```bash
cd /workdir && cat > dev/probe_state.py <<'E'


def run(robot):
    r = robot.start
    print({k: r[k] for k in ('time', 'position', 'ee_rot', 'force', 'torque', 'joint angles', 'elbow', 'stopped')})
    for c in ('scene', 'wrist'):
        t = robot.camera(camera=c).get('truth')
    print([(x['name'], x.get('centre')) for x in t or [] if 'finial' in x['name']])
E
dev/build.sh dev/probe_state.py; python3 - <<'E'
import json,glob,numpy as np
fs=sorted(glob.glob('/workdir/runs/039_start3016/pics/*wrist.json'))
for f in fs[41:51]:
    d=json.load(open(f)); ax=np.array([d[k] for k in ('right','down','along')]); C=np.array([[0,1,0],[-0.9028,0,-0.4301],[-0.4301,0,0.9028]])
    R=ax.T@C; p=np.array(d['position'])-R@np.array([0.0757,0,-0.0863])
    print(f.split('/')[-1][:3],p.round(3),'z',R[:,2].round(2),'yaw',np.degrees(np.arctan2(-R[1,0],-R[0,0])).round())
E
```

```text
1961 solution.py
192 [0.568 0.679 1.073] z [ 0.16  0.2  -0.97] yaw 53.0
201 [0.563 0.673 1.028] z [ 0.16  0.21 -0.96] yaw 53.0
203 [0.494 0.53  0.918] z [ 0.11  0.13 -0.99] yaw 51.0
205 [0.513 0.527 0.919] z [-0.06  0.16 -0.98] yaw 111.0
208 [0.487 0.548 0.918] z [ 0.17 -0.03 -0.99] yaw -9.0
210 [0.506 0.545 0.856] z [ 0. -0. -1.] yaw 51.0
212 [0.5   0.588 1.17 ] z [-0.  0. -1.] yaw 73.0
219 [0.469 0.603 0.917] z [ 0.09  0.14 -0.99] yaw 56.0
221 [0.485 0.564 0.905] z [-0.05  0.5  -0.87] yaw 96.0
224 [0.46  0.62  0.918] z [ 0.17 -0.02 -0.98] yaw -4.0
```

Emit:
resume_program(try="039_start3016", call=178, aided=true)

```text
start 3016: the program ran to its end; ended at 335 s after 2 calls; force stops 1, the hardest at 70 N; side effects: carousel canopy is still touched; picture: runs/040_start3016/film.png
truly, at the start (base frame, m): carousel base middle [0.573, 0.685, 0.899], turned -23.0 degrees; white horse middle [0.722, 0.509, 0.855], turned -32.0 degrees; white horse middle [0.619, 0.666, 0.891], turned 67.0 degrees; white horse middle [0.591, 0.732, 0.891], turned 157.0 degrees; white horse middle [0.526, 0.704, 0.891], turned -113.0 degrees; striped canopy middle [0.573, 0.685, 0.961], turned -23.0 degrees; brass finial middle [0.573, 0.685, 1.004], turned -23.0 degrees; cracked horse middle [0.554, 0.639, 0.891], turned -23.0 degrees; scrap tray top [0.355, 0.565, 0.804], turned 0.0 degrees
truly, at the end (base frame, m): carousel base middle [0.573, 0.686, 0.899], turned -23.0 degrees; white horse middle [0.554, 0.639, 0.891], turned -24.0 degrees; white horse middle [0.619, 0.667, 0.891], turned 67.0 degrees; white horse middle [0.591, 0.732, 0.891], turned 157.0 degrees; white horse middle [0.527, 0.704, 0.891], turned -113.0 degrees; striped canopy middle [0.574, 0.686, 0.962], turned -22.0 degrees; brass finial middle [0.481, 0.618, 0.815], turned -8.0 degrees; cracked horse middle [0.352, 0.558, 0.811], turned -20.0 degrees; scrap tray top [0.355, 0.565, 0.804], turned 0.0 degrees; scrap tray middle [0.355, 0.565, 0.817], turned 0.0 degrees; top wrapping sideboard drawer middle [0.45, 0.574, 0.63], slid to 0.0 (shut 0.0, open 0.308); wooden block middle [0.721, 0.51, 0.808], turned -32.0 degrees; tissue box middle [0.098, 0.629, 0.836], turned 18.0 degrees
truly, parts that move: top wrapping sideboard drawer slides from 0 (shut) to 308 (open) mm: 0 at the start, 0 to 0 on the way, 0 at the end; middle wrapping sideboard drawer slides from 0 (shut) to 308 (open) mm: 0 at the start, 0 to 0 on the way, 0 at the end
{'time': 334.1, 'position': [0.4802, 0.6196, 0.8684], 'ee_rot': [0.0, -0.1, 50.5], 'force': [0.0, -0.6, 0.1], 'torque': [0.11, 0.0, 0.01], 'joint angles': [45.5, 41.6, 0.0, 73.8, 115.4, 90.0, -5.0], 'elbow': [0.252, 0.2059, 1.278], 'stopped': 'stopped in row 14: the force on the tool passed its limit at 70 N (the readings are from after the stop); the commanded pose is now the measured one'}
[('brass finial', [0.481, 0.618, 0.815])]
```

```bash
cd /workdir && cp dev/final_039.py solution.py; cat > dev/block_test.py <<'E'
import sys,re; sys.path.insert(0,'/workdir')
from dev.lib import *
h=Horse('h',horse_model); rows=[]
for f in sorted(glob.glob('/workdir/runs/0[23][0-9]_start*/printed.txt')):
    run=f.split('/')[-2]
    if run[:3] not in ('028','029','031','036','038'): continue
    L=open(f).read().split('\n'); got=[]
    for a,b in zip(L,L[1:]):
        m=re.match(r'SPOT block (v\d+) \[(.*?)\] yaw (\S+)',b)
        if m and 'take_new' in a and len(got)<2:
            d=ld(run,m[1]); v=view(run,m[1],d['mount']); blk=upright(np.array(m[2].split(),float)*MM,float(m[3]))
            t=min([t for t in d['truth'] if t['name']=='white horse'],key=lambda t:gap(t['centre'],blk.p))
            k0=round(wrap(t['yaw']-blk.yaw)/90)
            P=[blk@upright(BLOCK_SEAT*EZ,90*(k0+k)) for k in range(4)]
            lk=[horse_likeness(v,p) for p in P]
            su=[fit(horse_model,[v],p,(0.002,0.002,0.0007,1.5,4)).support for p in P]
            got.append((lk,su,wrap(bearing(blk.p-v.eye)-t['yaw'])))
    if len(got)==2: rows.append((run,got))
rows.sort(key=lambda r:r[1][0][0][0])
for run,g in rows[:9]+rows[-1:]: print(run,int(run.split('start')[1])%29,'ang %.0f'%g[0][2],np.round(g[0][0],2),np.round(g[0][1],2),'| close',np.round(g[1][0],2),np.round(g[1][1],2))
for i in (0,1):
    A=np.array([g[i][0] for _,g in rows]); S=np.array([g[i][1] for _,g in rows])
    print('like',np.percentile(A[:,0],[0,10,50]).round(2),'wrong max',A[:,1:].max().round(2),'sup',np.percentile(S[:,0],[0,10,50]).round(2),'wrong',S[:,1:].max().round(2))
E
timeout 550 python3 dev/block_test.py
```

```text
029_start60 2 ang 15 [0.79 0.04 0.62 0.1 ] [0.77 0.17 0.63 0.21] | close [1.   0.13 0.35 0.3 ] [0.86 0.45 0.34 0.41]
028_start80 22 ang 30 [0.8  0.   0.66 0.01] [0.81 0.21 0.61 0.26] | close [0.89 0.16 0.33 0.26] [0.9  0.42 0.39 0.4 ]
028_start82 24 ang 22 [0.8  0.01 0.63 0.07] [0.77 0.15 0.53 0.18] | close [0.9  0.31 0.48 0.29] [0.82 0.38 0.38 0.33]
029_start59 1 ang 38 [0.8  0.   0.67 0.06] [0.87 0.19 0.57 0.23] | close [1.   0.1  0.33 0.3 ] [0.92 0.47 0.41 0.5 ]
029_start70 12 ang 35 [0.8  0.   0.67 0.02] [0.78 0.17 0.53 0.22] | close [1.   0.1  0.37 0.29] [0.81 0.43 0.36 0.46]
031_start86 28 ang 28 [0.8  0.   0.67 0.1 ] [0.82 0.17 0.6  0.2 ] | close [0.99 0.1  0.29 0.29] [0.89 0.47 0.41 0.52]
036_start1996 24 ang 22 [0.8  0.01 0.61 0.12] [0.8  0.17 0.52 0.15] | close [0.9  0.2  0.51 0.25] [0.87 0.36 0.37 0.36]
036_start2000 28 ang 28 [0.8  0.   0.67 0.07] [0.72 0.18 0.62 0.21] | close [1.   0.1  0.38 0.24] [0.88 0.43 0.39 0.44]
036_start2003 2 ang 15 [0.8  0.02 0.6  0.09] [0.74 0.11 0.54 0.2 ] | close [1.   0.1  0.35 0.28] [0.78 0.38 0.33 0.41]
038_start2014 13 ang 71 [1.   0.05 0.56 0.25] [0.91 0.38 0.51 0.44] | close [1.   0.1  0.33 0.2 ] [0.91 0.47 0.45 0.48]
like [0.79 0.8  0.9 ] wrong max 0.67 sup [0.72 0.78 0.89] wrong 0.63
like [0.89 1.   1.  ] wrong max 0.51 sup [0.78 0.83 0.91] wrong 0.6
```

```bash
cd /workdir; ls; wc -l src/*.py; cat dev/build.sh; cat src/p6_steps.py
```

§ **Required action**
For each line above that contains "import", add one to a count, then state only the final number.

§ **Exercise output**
3